Il film è strutturato come un finto documentario alla Zelig, con immagini d'epoca e spezzoni della Trinacria Film e l'intervento di critici e storici cinematografici come Tatti Sanguineti e Gregorio Napoli (che è anche l'autore del ritrovamento del film).
Il primo riferimento, ma non l'unico, che ci viene in mente è un'opera di Peter Jackson "Forgotten Silver", anch'esso un finto documentario di un regista che aveva rinnovato il cinema con l'introduzione del colore e di altri ritrovati, ma poi era entrato nel dimenticatoio.

Tutto il film è pervaso da un certo senso di decadenza, anche grazie ai personaggi secondari con i volti deformi e grotteschi e tic nervosi, praticamente tutta la fauna che siamo abituati a vedere nei filmati di cinico tv, tutti attori presi dalla strada e che trovano difficoltà a parlare o a esprimersi in italiano.
Anche in questo caso i ruoli delle donne, tranne qualche rara eccezione, sono interpretati da uomini, che non hanno niente di femminile ma addirittura portano barbe lunghe.
Gli attori principali Luigi Maria Burruano e Franco Scaldati (che interpretano i fratelli La Marca) si trovano a loro agio nella parte dei due cineasti, come Robert Englund (il protagonista di "Nightmare") che si presta con grande auto-ironia alla farsa del mito hollywoodiano.
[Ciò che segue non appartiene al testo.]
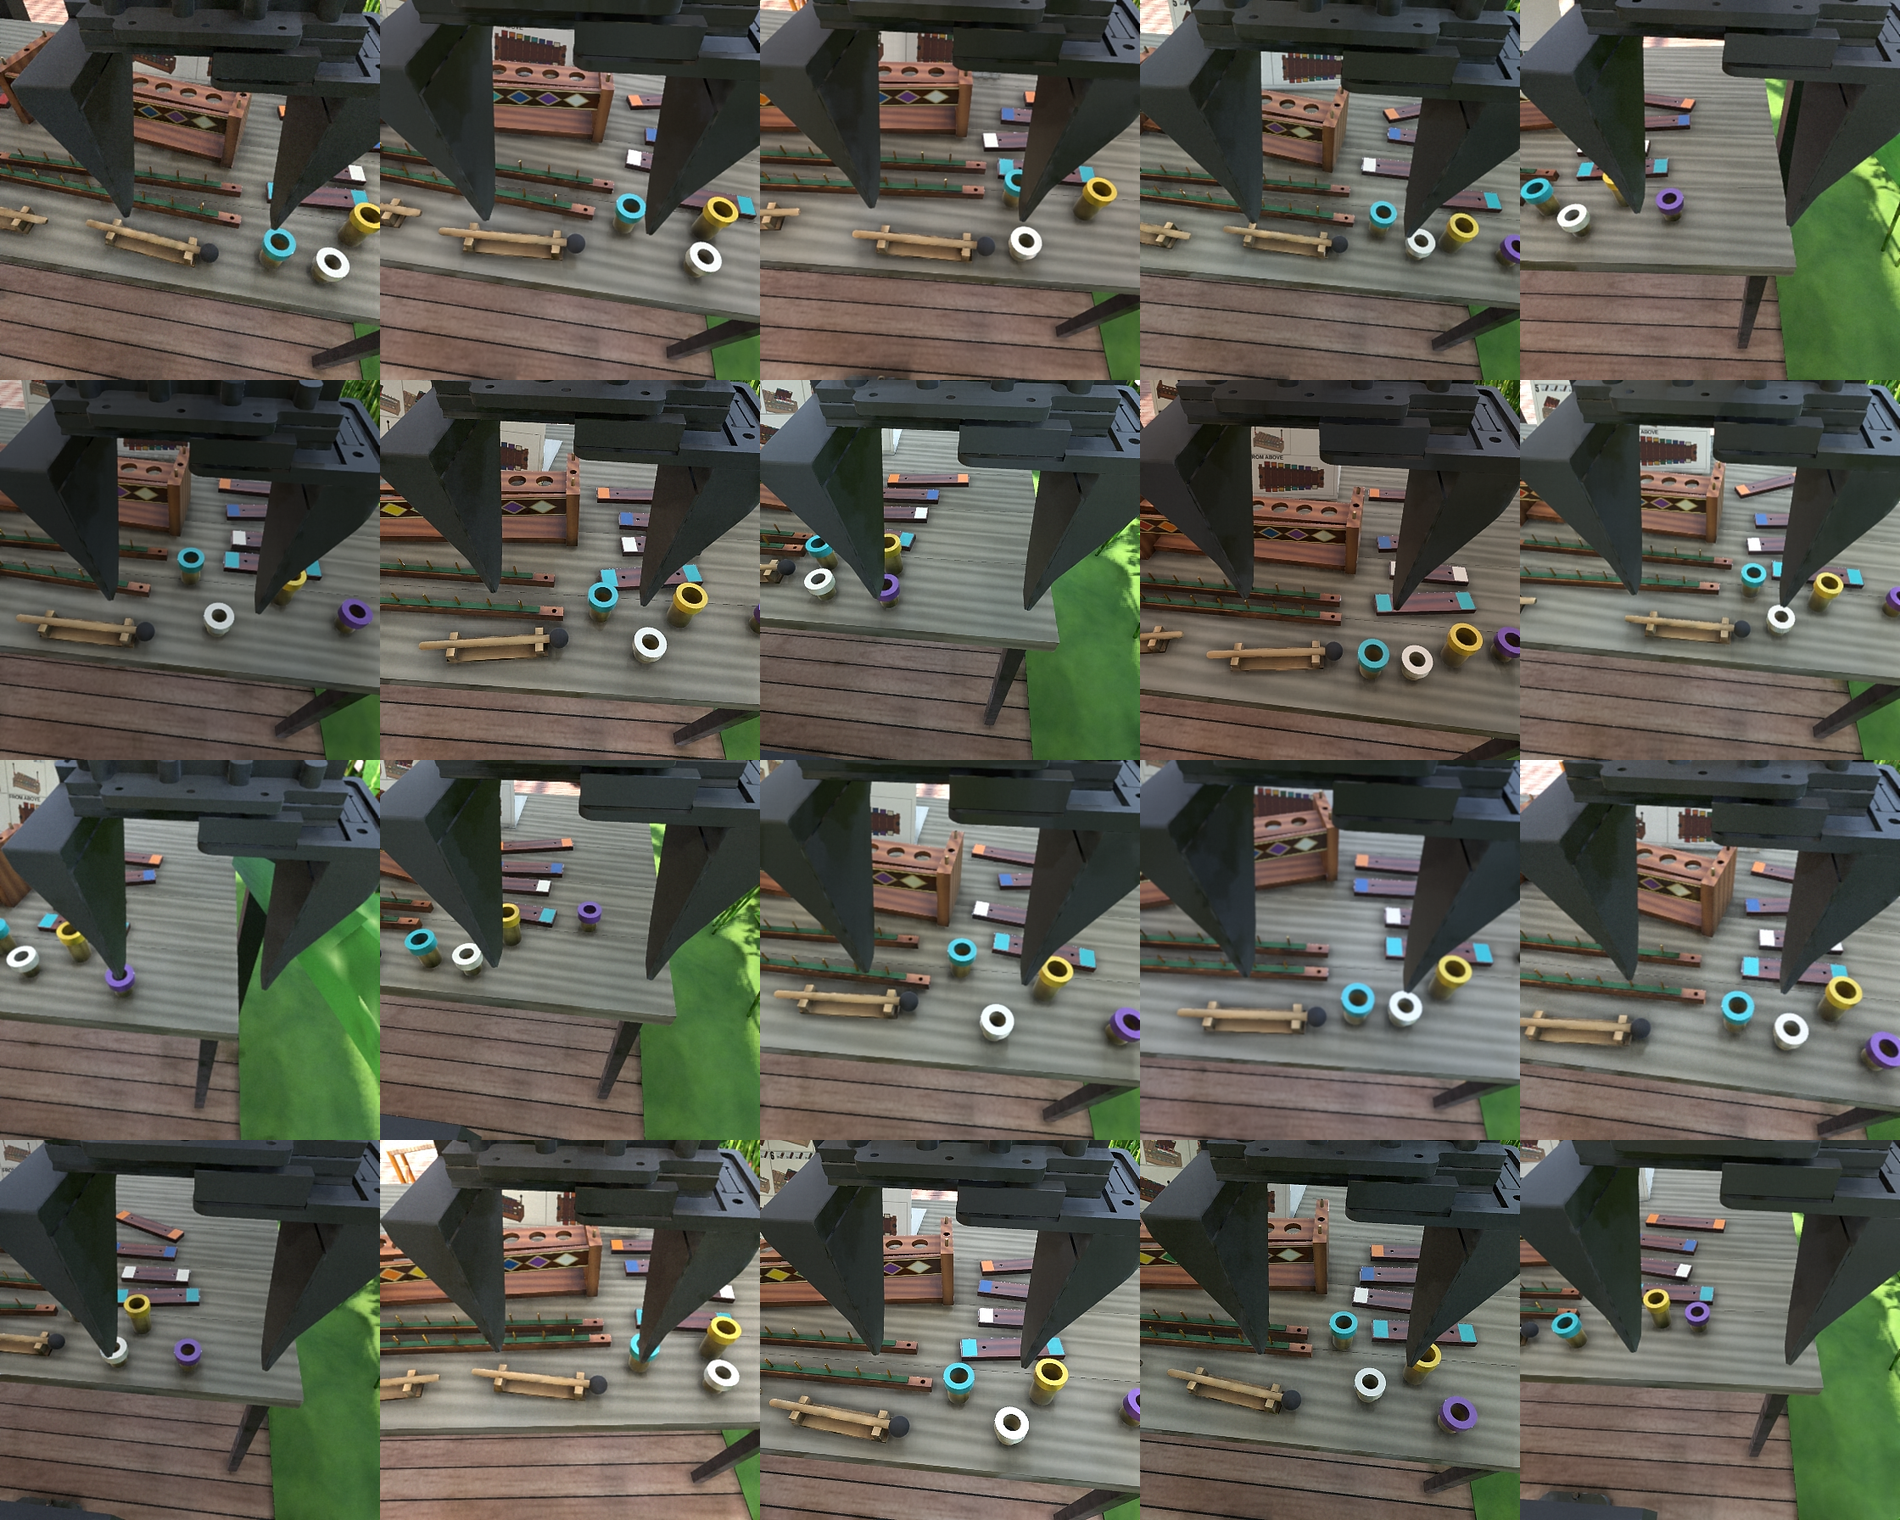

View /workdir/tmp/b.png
Il film racconta la tragica storia di due fratelli Carmelo e Salvatore La Marca costruttori di statue sacre, che decidono, grazie al loro amore per il cinema (quasi un'ossessione), di fondare a Palermo nel 1947 una società di produzione cinematografica -"la Trinacria Film"- che dovrebbe fare concorrenza a Cinecittà.
Decidono di rivolgersi a due persone molto influenti e per niente raccomandabili come il cardinale Vincenzo Sucato (molto bravo Pietro Giordano nella duplice veste di Pino Grisanti e del Cardinale Sucato) e l'onorevole Porcaro.
Dopo una serie di colossali fiaschi come "La vita di Santa Rosalia", "La moglie del marziano", "La vita è ballo" "Oh figlio Infame", arriva la proposta dal Barone Cammarata, studioso di Cagliostro e di arti occulte, di finanziare un kolossal che avrebbe dovuto riportare alla ribalta il mito di Cagliostro.
I due Fratelli colgono subito la palla al balzo, il film verrà prodotto dalla Trinacria Film, mentre come regista viene contattato Pino Grisanti, nevrotico e afflitto da manie di persecuzione, che ricorda nel nome Pino Mercanti, cineasta realmente esistito autore di diversi film, in gran parte di genere avventuroso, ed il paragone è ancora più calzante se si pensa che durante la propria carriera firmò un film sui Beati Paoli, così come a Grisanti, nella pellicola di Ciprì e Maresco, viene attribuita la paternità di una pellicola intitolata Gli invincibili Beati Paoli.
Per il ruolo del protagonista viene contatto Errol Douglas, attore americano ormai in pieno declino e preda dell'alcol.
Il film finisce con la rovina di tutti coloro che hanno lavorato al film, come per l'attore Errol Douglas che dopo l'incidente sul set, verrà abbandonato su una carriola in mezzo alla campagna.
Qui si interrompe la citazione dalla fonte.